Investor Confidence in Alberta’s Renewables Sector Remains Dampened

June 24, 2025

Investor confidence in Alberta’s renewables sector is lagging behind peer jurisdictions, according to a new report from the Pembina Institute. 

Two years of policy and regulatory uncertainty, which began in 2023 with the surprise seven-month moratorium on new wind and solar projects, and continues to today with a wide-reaching restructure of Alberta’s electricity market and legal challenge of federal electricity regulations, appear to have dampened investor confidence in wind, solar and battery project proposals in the province.

The report, Down But Not Out, examines data from the Alberta Electric System Operator’s (AESO’s) project connection queue over the last four calendar years (2021-2024), encompassing the period before and after the moratorium. As new projects are proposed, the queue grows. As projects are completed or cancelled, perhaps because an investor has lost interest or confidence in the market, the queue shrinks. This therefore provides a high-level overview of investment interest in Alberta’s electricity sector over time.

It finds that, for the first time, in 2024 the overall volume of projects in the queue shrank. While proposed projects are now back at pre-moratorium levels, there is a concerning increase in the number of projects that have been cancelled by investors. 

In contrast to Alberta, the report finds that peer jurisdictions that have similar market rules and regulations, such as Texas and South Australia, are showing evidence of steadily growing queues, alongside steadily growing renewables generation and energy storage capacity. These are signs of a healthy market where investors are confident in the trajectory of the jurisdiction’s policy and regulatory outlook over the next few years.  

These other jurisdictions offer useful comparisons because, despite their differing sizes relative to the Alberta electricity market (Texas’s is five time larger than Alberta; South Australia’s is five times smaller), both already have much higher penetrations of wind and solar powering their grids (currently 32% and 71% respectively, compared with Alberta’s 18%). This demonstrates that, when the regulatory and investment conditions are stable, investment in renewables and energy storage is likely to flourish, regardless of the size of an electricity market or proportion of renewables already installed. 

Quick facts

  • From 2020-2024, 86% of the national total of new wind, solar and battery storage installations in Canada were in Alberta.
  • However, 2024 is the first year that the overall volume of renewables and batteries in Alberta’s renewable project proposal queue shrank, even as interest in renewables continued to increase globally
  • Meanwhile, other provinces in Canada are taking steps to grow their electricity supply with large calls for clean power.
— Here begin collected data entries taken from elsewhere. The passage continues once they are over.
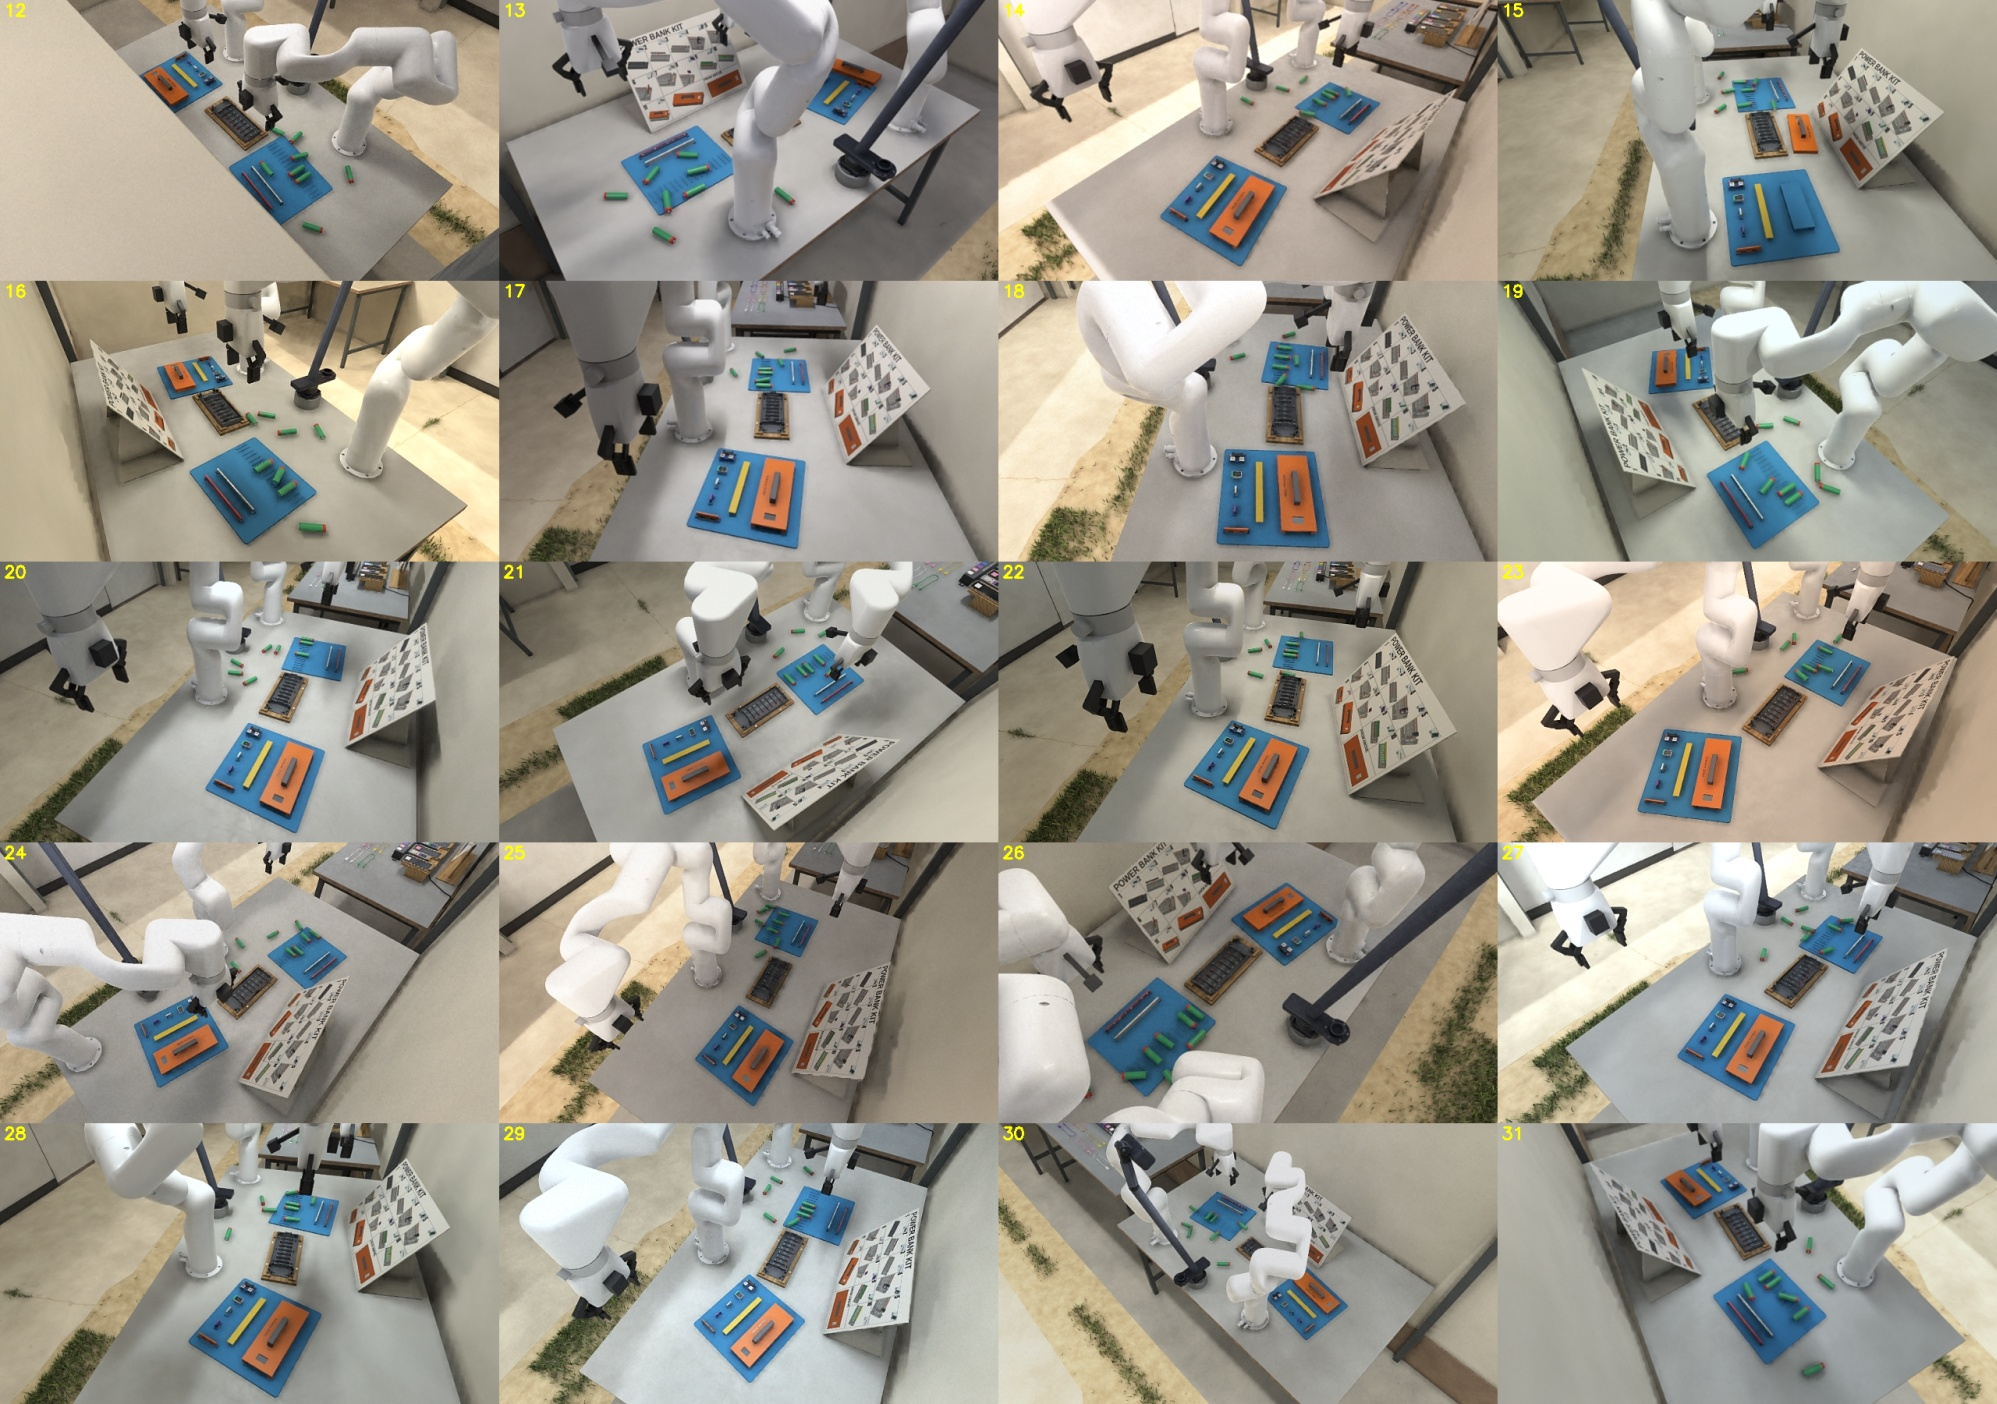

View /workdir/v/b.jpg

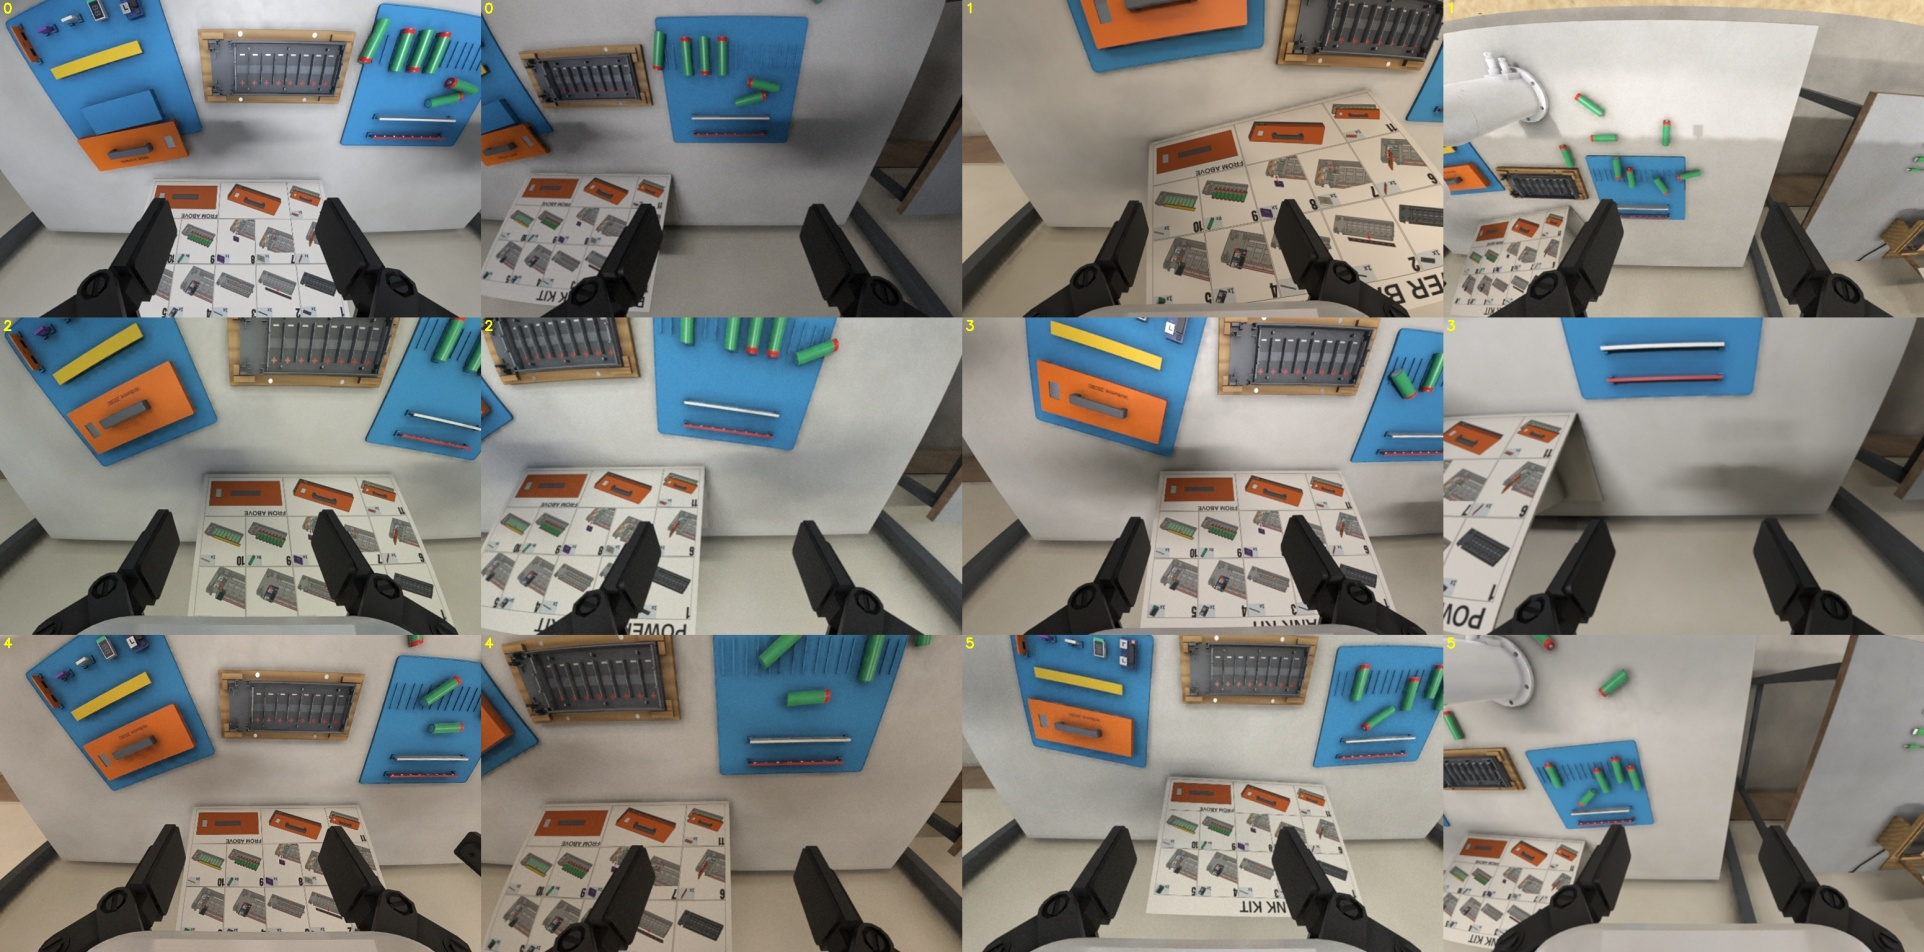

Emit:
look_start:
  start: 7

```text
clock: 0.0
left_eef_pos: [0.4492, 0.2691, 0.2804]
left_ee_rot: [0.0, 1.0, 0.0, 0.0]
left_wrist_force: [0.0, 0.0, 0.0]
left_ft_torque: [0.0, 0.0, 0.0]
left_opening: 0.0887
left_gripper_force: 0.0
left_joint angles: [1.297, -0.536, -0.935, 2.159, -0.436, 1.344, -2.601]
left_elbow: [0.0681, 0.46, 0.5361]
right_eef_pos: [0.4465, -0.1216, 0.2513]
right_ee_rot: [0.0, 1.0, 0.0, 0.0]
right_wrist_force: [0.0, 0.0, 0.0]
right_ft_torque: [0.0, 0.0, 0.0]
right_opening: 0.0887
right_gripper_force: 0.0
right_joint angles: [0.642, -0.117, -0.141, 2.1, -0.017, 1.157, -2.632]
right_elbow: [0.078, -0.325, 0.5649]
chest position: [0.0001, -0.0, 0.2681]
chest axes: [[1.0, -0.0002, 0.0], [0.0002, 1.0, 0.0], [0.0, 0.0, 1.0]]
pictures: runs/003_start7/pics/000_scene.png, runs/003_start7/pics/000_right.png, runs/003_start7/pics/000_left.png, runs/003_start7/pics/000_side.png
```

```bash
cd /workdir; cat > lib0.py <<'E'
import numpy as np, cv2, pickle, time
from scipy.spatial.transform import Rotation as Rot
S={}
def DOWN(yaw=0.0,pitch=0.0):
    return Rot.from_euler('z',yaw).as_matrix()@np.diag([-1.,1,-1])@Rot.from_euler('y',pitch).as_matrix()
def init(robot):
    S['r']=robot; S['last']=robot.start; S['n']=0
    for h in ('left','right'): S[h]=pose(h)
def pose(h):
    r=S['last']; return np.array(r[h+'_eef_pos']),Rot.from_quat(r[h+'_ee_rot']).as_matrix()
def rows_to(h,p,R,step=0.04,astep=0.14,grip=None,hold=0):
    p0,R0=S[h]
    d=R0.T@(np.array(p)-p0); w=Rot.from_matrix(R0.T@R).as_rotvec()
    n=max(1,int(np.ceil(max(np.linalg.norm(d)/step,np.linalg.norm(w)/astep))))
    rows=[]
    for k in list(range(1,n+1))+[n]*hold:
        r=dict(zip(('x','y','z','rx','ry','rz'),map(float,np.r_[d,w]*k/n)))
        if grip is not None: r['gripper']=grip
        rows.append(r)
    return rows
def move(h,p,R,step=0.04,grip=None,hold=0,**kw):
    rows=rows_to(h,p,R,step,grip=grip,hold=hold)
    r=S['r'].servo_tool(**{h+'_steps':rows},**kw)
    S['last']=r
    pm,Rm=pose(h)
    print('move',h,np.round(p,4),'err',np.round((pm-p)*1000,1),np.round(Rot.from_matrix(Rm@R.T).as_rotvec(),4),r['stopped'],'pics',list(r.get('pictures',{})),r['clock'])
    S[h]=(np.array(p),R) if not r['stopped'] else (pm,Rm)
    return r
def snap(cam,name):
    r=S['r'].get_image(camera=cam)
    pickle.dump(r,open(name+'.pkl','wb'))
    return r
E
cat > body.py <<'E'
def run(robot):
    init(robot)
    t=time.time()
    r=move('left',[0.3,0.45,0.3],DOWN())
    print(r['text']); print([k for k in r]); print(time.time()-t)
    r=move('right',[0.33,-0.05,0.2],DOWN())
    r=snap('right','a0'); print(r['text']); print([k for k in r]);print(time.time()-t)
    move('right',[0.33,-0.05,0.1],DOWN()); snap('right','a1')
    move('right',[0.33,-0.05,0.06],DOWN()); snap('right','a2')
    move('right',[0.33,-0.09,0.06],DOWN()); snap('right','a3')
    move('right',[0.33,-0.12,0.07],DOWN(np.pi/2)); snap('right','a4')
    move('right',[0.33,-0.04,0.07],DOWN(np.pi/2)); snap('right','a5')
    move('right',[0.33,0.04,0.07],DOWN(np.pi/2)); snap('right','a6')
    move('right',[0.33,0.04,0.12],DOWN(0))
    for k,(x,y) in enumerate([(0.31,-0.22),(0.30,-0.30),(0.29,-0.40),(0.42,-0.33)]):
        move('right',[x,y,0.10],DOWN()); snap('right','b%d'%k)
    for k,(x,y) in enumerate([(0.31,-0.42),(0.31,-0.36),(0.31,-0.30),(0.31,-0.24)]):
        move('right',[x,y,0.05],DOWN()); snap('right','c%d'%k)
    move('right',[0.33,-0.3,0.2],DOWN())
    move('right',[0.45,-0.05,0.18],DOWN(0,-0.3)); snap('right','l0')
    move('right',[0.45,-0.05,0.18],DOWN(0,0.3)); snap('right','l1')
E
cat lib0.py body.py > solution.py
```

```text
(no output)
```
For example, the British Columbia 2024 call for power awarded contracts to nine wind projects and one solar project, which will increase the supply of renewable electricity in B.C. by 8% when complete. Similarly, Ontario awarded contracts to ten battery storage projects in its LT1 capacity procurement in 2023.
  • Peer jurisdictions like Texas and South Australia both have much higher proportions of their electricity demand met by wind and solar (currently 32% and 71%, respectively) than Alberta does (18%). Nevertheless, investor interest in new renewables, and especially energy storage projects, continues to grow in both Texas and South Australia.